Friday, September 5, 2008

Blood on the Highway

We've all been in bad traffic. And anyone who has been to poor foreign countries has been in ludicrously bad traffic. I hereby submit, however, that traffic in Vietnam is the worst in the world. Not because it's jammed up--even Honolulu gets more gridlocked. No, Hanoi wins as the worst traffic because every time you leave the sidewalk, either by foot, motorbike, car, or bus, your mortality rate drops by 20 years.

This fact was nailed home yesterday afternoon on my white-knuckled ride home from work aboard my putt-putt 125cc Honda Wave. I, along with enough people to fill a college gymnasium, was stopped at a red light. That in itself is a major improvement. When I first came to Vietnam eight years ago there weren't any traffic lights in the entire city. Intersections were slaughter houses. Additionally, as of last year, Vietnamese law requires everyone to wear helmets, and most major roads now feature these novel inventions called medians--thus keeping giant water buffalos from charging across the street during rush hour. So things have improved. But the overall degree of improvement is about the same as a 500-lb man on his first day of a diet.

Anyway, we're all stopped and there's only 20 seconds to go before our light goes green (they have count downs on their lights like some kind of execution march). But this jackass kid next to me is honking his horn. We're like five rows back, so I don't know what kind of Red Sea-moment he was expecting. He starts cussing, then lifts his bike up onto the sidewalk, fires his engine straight forward past us fools still stuck on the street, and plunges off the sidewalk into the intersection. What a clever chap. Except that, for some reason, 20 feet into the intersection he gets crushed by the grill of an SUV going about 25. Luckily his body launched to the left instead of under the SUV like his demolished bike. After thud number three, his body came to rest with his arm folded under his back like a leather belt. He was unconcious or dead, because there was no screaming.

Now this was all quite shocking. But I was actually more shocked by everyone's reaction. More than half the people didn't even turn their head in the direction of the crash. The SUV's driver didn't rush out of his car to inspect whether he had just ended a life. He casually put his car into neutral, then sat inside the airconditioned cab and made a call (hopefully to Vietnam-911). When the light went green a few seconds later, everyone except me and a few others fired their bikes forward and, like ants around spit, sped past the SUV and unconcious teen. The whole accident drew about as much concern as a spilled glass of soda in a crowded restaurant.

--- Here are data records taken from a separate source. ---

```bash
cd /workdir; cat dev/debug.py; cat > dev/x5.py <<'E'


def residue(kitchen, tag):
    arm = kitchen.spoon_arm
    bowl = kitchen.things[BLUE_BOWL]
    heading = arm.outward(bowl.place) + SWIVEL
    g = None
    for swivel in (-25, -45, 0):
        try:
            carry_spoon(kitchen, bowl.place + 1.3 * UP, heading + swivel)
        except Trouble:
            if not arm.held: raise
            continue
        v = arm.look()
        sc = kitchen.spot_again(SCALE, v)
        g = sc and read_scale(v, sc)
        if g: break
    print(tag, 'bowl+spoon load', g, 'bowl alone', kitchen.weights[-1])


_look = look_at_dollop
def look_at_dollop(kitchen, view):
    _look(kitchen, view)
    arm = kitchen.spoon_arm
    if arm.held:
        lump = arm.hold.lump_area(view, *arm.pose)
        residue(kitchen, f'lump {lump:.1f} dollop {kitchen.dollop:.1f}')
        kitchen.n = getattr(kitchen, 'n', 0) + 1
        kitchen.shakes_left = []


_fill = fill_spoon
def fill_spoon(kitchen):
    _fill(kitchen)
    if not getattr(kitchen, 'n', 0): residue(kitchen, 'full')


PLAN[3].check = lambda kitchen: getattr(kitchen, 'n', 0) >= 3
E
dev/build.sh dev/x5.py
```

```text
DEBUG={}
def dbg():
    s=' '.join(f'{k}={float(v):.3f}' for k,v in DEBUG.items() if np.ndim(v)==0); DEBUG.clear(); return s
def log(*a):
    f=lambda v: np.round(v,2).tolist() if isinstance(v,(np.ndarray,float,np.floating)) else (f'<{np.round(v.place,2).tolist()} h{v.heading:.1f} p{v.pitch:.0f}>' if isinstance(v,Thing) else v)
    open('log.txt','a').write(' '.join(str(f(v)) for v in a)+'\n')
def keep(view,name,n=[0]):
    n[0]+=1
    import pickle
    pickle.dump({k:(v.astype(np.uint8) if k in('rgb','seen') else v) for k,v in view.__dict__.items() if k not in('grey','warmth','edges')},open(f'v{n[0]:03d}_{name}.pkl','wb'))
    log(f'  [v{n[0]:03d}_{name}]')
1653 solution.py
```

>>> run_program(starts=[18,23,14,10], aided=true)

I pulled up on the sidewalk and ran over to the kid. When I asked the tiny crowd that had assembled if he was OK, they were more interested in the fact that I spoke Vietnamese than the kid's life. Finally, I made it to him. I had visions of heroically putting that first aid training to use. But alas, the dude was already sitting up with his mangled arm scooped up in his other arm. His eyes were glazed, but he seemed OK. The SUV driver came over and callously reminded the kid in an expletive-laced explosion that the light was red. No interest in the kid's condition. Then he tells everyone that the cops are coming...not an ambulance, but the police. He commands the kid not to move until they get here, then they'll decide whether to call an ambulance.

I stayed a while longer, but it became clear that I was more of a distraction than help. I went back to my bike, said about twelve prayers, then sped off for home, slowing down at each light and looking both ways for similar jackasses who fail to grasp the concept that when your light is red, the intesection will probably have fast moving objects in the way.

Here's a video shot by Wendi of traffic during a weeknight in Hanoi. Multiply this by 10 for weekend nights and rush hour.



And here's a quickie of Wendi crossing the street.

2 comments:

Chelsey said...

Ever heard of street lanes?

jessi said...

That was pure chaos! How did you ever make it out alive?